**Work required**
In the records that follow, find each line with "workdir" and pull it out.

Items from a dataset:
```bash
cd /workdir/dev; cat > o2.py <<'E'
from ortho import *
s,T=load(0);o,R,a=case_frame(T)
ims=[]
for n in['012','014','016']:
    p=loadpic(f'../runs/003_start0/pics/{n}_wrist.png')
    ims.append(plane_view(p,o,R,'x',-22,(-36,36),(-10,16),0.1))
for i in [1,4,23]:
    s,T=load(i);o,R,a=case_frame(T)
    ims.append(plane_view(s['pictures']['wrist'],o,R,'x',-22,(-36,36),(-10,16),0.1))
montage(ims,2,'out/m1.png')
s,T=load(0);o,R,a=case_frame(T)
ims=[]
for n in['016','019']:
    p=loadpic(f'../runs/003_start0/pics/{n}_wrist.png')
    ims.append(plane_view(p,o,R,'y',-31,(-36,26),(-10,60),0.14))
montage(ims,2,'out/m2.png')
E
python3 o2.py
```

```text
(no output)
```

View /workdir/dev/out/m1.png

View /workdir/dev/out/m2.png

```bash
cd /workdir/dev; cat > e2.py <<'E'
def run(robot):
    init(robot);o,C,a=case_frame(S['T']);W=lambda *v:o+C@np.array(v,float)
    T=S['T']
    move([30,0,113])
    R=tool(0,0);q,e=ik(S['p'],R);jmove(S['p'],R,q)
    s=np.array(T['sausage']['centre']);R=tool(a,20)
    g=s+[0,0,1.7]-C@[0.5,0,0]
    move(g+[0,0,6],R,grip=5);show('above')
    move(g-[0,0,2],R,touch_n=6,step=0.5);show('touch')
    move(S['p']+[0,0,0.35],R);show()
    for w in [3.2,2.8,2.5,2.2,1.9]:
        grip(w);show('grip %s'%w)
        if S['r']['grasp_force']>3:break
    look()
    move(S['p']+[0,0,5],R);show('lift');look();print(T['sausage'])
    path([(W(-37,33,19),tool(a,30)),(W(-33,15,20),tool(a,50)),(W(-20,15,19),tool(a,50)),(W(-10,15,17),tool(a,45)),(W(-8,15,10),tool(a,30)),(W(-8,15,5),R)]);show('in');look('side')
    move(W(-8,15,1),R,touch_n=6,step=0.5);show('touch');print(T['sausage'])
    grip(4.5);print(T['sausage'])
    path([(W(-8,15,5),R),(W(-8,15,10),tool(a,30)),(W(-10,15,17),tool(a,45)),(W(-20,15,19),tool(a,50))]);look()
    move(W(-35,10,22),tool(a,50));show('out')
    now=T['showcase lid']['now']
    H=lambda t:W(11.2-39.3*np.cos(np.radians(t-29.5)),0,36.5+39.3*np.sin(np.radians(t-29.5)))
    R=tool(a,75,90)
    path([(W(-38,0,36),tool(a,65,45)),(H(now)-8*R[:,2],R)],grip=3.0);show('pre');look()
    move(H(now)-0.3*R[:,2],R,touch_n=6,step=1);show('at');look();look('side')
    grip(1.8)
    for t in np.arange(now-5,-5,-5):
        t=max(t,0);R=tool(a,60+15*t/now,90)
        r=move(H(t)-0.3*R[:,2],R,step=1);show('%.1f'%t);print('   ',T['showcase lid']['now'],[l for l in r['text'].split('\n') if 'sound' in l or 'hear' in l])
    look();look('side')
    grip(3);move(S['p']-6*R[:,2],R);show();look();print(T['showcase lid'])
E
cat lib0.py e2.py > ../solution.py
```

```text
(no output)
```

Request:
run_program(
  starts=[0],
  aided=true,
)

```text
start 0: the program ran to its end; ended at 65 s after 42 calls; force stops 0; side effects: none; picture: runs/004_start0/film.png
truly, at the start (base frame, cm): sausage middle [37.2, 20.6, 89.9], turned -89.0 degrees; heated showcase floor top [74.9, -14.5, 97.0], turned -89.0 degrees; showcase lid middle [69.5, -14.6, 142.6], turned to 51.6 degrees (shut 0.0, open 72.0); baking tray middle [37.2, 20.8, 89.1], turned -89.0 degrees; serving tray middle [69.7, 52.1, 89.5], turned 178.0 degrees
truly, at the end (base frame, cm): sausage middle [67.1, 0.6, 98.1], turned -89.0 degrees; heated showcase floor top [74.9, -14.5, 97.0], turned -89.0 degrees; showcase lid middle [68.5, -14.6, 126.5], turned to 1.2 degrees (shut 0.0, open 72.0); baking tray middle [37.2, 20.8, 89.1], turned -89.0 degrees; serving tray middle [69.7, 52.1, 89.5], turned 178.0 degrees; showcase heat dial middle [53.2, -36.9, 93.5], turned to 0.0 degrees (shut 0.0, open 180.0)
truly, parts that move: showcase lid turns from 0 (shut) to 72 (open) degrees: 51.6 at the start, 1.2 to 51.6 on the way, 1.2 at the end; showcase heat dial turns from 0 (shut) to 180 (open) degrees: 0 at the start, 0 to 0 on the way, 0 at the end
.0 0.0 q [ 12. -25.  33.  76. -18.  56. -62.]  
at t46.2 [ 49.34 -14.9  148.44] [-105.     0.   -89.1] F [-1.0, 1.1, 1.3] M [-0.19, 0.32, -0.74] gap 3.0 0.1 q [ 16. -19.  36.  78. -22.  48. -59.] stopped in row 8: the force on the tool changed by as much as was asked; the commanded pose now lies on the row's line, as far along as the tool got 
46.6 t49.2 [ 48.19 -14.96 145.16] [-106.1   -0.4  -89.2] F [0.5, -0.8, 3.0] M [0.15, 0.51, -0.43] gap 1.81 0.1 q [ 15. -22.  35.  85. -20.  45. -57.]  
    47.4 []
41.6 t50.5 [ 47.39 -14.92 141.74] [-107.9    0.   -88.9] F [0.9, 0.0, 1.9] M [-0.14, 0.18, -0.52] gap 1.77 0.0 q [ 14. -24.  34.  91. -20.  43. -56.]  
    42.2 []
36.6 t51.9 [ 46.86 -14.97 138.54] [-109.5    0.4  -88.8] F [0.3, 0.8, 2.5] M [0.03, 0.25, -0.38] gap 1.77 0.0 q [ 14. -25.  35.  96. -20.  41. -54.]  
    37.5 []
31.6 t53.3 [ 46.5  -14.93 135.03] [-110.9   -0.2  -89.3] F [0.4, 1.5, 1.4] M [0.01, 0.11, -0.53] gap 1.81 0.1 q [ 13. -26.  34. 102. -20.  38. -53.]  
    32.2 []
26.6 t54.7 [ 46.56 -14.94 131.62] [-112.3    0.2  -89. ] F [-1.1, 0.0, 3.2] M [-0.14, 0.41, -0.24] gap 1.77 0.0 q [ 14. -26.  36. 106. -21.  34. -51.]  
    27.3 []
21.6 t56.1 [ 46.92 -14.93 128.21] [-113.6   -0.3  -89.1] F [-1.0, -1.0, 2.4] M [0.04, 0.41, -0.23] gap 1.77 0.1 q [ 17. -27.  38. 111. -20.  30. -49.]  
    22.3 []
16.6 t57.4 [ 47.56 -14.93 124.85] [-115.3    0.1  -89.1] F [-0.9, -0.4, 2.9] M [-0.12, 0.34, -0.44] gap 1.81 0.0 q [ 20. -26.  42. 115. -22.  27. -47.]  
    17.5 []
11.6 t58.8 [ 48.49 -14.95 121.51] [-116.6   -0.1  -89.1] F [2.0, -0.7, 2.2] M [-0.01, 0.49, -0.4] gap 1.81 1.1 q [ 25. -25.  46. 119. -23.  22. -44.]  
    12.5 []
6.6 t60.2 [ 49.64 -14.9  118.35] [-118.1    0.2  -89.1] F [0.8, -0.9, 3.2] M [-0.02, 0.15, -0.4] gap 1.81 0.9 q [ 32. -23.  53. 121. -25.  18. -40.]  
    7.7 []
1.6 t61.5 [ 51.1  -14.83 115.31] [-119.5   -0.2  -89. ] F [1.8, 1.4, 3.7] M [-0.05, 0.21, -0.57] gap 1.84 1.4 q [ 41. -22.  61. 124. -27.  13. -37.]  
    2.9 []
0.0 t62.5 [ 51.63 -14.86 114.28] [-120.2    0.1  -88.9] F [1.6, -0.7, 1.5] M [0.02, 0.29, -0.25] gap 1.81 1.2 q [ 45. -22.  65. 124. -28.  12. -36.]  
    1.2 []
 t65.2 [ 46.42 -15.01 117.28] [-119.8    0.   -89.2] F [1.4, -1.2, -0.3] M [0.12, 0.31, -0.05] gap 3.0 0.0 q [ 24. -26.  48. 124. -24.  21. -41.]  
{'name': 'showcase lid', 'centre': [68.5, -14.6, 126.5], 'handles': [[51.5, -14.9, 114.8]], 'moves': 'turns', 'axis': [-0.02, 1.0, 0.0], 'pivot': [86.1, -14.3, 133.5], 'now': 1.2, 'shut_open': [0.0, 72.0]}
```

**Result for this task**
cd /workdir/dev; cat > o2.py <<'E'
View /workdir/dev/out/m1.png
View /workdir/dev/out/m2.png
cd /workdir/dev; cat > e2.py <<'E'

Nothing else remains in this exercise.